In many data sets, two or more explanatory variables could potentially affect the response. Using two or more explanatory variables may give more accurate predictions.
Data sets with two explanatory variables and a response can be effectively displayed in a rotating 3-dimensional scatterplot.
The simple linear model can be extended by adding another linear term involving a second explanatory variable. This equation represents a plane in 3-dimensions.
The intercept is the predicted y-value when x and z are zero. The two slope parameters give the predicted change in y when x and z increase by one.
The linear model provides predictions at all x- and z-values. The prediction for the x- and z-value corresponding to the i'th data point is its fitted value and the difference between this and the recorded y-value is its residual.
Parameter estimates that result in small residuals are good.
An objective estimation method is to minimise the sum of squared residuals -- the principle of least squares.
The slope coefficients give the predicted effect of changes to one variable, but only when the other variable remains the same.
Randomness can be modelled by assuming that the response has a normal distribution whose mean is a linear function of the explanatory variables and whose standard deviation is constant.
The normal linear model also implies that the least squares plane varies from sample to sample.
The least squares estimate of each coefficient has a normal distribution whose mean is the underlying population parameter.
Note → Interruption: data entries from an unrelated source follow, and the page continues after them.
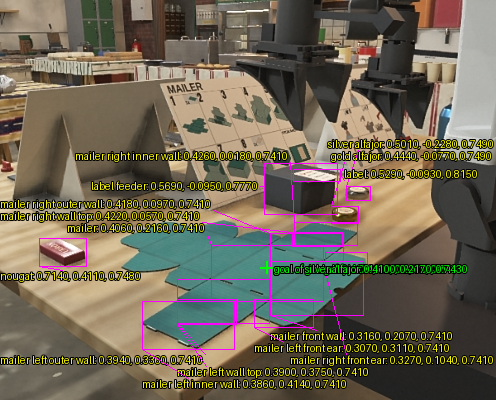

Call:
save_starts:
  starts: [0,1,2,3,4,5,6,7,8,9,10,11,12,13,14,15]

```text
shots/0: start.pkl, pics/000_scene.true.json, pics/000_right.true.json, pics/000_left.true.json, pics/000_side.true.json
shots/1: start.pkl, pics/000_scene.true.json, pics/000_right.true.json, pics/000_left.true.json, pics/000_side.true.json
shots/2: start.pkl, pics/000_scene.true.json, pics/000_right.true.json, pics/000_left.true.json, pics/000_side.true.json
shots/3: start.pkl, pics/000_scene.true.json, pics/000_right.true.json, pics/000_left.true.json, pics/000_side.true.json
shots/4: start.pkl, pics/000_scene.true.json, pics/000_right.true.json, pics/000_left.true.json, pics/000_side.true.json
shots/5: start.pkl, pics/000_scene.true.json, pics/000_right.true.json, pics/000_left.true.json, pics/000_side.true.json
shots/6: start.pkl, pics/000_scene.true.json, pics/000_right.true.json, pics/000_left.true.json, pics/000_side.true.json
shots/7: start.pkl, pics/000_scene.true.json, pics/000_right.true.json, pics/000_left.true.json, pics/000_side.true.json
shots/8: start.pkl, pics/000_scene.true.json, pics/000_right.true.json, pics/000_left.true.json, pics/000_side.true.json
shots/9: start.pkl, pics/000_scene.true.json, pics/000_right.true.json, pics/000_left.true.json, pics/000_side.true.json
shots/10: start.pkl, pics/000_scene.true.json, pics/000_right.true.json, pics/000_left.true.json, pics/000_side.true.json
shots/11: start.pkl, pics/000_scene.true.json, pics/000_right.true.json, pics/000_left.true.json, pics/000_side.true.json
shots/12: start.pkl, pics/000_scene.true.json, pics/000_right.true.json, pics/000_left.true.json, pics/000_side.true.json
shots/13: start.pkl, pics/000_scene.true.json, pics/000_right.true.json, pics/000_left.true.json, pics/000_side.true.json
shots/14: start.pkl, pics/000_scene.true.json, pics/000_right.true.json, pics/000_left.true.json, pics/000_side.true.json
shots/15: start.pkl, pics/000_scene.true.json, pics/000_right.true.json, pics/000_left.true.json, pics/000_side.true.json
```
The error variance is estimated by the sum of squared residuals divided by (n-3). The best estimate of the error standard deviation is the square root of this.
The standard deviation of each parameter estimate depends on the error standard deviation. Replacing this with an estimate allows us to find a 95% confidence interval.
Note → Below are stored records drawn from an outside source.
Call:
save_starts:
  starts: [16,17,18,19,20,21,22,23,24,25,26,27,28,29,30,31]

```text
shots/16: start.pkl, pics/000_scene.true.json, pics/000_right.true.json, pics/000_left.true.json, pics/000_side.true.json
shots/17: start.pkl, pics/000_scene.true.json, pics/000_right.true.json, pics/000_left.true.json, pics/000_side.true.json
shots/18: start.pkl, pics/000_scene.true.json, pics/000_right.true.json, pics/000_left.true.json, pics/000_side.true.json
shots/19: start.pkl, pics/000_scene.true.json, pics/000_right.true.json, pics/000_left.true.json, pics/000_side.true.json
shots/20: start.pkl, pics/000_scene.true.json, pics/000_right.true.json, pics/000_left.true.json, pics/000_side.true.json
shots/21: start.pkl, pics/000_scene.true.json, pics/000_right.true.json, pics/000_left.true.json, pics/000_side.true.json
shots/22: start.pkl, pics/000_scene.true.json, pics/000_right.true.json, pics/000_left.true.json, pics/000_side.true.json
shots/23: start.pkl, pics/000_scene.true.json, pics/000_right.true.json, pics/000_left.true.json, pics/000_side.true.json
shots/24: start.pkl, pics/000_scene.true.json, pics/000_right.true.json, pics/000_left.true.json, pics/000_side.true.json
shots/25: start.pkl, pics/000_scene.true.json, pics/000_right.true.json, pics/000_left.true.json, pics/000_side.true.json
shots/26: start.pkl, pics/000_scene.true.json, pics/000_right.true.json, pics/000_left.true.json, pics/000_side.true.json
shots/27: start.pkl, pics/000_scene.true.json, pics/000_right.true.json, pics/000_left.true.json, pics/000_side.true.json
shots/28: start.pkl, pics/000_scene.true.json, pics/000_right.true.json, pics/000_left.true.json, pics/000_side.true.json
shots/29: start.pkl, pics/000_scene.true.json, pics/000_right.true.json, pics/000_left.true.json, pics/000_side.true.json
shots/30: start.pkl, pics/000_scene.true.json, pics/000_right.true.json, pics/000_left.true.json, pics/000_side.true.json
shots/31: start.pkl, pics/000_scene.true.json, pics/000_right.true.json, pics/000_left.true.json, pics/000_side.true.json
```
A t test-statistic can be found by dividing a parameter estimate by its standard error. The p-value for testing whether the parameter is zero is the tail-area of a t distribution with (n-3) degrees of freedom.
The linear models with one and two explanatory variables can be generalised to include p explanatory variables. The parameters can be estimated by least squares.
A normal linear model with a single explanatory variable can be expressed in a matrix equation.
When the linear model is generalised to allow any number of explanatory variables, a similar matrix equation describes the model.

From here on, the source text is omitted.